In an attempt to ease the process of project implementation for the troubled Infrastructure Leasing & Financial Services (IL&FS), the Union road ministry is ready to relax the stringent fund-mobilisation norm for the concessionaire for the Zojila tunnel project in Jammu & Kashmir.
According to the norms, the government releases 10 per cent of the total contract value to the concessionaire at the start of the project, against a bank guarantee 10 per cent of this advance payment. For instance, if the total cost of a project is Rs 50 billion, Rs 5 billion is released by the ministry against a bank guarantee of Rs 500 million, to be produced by the concessionaire.

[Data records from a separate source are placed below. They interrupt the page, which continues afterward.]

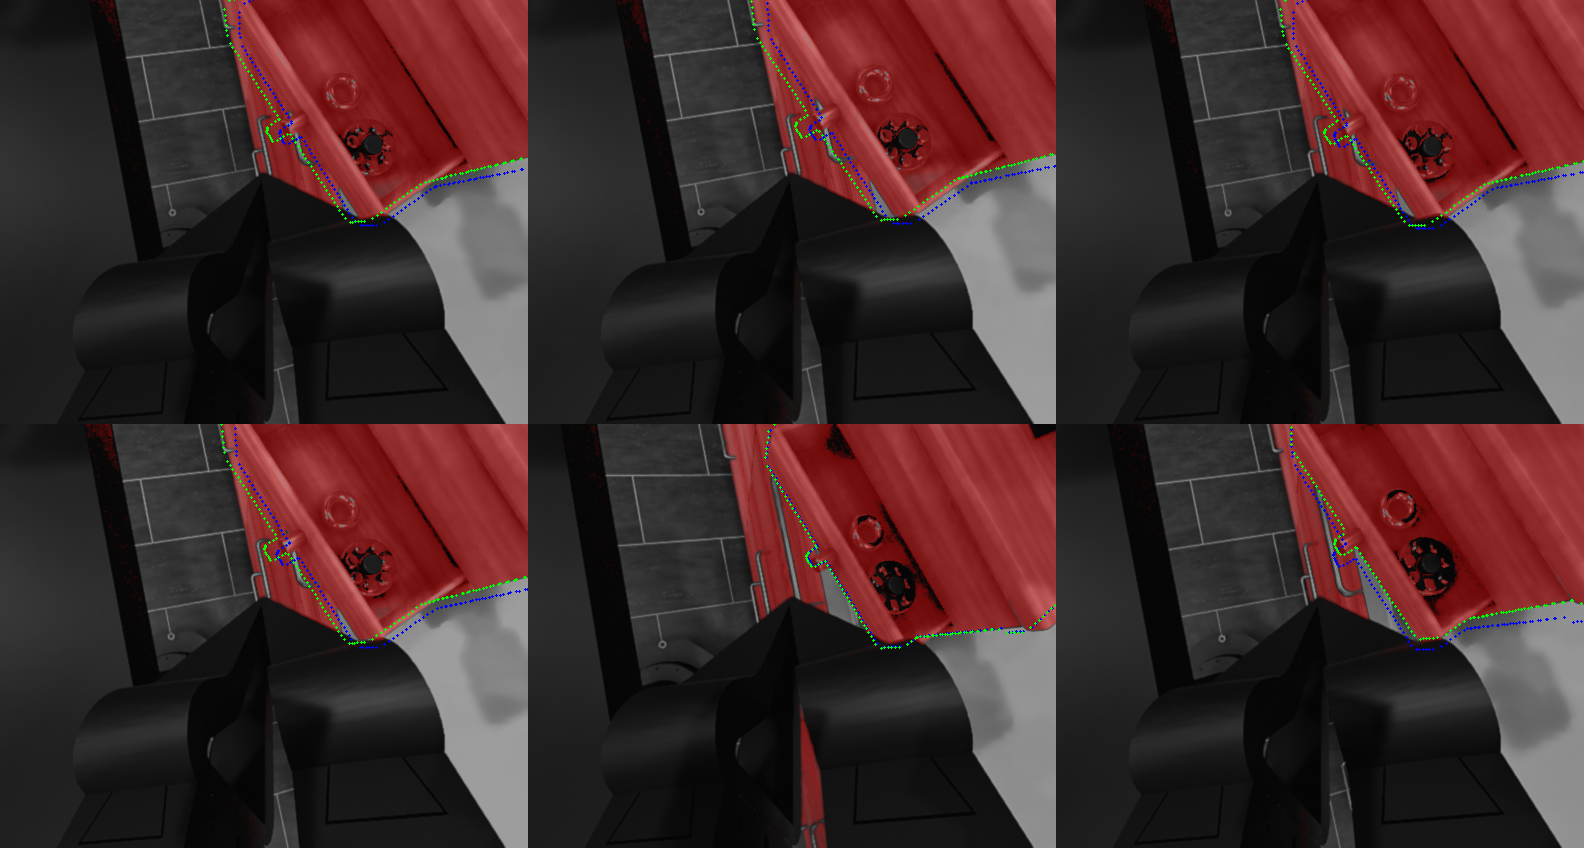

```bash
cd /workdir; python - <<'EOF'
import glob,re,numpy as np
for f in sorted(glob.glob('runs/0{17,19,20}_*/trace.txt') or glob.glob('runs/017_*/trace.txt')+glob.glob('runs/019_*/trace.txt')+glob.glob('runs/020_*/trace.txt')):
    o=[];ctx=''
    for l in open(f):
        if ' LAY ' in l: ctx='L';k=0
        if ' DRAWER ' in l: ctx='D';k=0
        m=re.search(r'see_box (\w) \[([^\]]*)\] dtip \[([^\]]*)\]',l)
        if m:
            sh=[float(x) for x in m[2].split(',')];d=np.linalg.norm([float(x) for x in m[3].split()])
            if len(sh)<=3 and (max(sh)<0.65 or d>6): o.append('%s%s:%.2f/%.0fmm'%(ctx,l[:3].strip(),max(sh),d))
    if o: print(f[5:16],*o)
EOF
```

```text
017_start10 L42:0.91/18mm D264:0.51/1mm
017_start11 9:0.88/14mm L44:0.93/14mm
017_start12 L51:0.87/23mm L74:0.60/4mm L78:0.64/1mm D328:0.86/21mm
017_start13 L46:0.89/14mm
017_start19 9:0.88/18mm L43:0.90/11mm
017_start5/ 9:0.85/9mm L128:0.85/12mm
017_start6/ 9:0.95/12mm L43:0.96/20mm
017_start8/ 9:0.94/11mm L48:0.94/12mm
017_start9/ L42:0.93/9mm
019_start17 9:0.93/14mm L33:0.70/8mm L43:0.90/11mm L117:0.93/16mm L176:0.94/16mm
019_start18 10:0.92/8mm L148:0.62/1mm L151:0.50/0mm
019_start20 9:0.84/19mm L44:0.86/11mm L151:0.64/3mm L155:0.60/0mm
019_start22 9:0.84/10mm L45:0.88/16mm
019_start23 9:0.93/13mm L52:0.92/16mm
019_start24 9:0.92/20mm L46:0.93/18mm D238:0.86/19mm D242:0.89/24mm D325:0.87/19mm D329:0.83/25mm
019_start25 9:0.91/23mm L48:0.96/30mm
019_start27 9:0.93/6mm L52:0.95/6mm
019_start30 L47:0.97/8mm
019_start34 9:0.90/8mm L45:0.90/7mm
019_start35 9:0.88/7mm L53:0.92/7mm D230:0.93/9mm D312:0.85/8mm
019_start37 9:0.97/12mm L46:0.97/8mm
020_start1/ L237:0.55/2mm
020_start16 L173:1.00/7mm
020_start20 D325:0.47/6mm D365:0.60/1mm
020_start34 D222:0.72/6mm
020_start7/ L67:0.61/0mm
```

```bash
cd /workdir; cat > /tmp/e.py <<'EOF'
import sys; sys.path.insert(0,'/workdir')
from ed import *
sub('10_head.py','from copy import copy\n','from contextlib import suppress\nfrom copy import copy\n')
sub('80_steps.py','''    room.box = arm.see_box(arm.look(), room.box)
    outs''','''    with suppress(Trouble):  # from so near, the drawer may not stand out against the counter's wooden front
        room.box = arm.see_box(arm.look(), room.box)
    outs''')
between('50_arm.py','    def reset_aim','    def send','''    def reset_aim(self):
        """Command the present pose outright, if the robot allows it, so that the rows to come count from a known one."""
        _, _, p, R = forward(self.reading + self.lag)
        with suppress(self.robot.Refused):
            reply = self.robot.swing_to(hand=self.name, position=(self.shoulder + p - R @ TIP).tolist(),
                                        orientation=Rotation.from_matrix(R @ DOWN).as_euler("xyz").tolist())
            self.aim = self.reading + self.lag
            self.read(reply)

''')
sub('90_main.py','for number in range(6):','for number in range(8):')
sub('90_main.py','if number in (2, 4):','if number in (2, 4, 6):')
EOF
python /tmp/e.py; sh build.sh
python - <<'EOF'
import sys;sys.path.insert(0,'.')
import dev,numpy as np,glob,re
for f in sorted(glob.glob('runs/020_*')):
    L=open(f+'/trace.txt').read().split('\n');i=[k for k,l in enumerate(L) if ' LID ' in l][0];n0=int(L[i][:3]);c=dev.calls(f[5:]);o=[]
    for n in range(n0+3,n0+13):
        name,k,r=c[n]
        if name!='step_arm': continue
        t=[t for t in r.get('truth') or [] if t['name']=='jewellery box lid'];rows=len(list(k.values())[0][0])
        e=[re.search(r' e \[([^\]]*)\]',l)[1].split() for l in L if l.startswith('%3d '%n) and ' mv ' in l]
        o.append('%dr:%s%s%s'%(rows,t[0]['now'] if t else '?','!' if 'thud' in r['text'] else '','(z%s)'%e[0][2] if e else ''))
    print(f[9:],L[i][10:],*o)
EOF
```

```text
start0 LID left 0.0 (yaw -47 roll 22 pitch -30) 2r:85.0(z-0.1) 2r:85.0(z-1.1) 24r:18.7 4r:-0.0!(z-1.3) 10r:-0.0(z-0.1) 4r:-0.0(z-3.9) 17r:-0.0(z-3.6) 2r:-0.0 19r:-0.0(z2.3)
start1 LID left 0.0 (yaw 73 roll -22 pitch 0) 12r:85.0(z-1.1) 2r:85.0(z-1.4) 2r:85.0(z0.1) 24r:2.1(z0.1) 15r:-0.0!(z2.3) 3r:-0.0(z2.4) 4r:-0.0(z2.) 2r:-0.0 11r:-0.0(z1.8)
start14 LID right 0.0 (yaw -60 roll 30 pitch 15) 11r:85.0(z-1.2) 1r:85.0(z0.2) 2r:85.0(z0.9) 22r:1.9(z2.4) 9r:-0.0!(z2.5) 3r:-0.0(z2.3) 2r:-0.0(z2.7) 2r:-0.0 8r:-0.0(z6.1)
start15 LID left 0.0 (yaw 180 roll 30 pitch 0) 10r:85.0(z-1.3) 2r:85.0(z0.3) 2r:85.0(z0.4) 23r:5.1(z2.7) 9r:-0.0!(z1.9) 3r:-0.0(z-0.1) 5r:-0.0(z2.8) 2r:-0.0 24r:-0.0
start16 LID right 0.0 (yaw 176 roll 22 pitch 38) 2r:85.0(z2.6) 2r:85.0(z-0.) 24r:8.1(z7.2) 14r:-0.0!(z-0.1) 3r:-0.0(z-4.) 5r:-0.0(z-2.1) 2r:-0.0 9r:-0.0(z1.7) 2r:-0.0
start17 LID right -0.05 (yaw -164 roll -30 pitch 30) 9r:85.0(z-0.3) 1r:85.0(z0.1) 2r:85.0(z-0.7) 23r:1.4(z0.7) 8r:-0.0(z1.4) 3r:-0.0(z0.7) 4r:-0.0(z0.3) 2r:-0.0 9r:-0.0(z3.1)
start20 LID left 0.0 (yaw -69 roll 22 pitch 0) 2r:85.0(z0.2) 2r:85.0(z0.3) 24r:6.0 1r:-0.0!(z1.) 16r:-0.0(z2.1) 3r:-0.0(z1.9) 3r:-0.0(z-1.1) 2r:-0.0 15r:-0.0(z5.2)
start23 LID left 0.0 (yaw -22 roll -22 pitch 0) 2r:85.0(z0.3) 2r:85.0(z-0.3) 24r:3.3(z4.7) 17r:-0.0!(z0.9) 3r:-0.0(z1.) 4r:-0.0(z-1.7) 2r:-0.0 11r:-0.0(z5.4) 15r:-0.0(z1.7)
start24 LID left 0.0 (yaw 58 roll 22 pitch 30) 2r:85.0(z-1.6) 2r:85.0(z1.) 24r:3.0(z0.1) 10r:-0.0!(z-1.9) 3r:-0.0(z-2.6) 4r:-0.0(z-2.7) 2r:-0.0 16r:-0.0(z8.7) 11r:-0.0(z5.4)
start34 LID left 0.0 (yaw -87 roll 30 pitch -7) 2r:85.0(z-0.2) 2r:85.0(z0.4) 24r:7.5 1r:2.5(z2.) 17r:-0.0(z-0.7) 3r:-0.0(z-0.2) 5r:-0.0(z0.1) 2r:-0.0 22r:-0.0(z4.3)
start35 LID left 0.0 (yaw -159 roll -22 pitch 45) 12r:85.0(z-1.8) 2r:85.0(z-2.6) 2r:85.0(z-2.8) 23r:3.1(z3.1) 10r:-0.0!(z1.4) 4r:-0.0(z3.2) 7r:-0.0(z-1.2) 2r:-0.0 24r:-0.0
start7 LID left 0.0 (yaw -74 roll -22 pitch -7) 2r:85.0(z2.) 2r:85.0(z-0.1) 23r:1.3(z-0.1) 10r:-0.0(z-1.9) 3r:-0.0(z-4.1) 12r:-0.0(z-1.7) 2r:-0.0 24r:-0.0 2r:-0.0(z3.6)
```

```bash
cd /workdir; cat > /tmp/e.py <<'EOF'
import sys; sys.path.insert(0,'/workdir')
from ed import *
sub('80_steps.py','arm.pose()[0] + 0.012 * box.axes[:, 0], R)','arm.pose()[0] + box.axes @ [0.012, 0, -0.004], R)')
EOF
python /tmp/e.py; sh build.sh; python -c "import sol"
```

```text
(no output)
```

“In the case of IL&FS, we are ready to relax the norms and give lower advance of 5 per cent, so that the required bank guarantee amount is lower. The remaining advance amount can be released to the contractor in tranches,” an official said.
The government is ready to make certain relaxations in the case of IL&FS, but it is up to the company whether or not it wants to execute the project, the official said, adding the work is yet to begin at the project site.
In July last year, IL&FS emerged the lowest bidder for the Rs 48.99-billion Zojila pass tunnel, with the goal of providing all-weather connectivity between the Kashmir Valley and Ladakh.
The Zojila pass is situated at an altitude of 11,578 feet on Srinagar-Kargil-Leh National Highway, which remains closed during winters (December to April) because of snowfall and avalanches cutting off the Leh-Ladakh region from the rest of Kashmir. Once completed, Zojila would be the country’s longest road tunnel, with strategic and socio-economic importance.
The civil construction cost of the project is Rs 48.99 billion and the total capital cost of the project is Rs 68.08 billion, which includes the cost towards land acquisition, resettlement and rehabilitation, and other pre-construction activities as well as maintenance and operation cost of the tunnel for four years.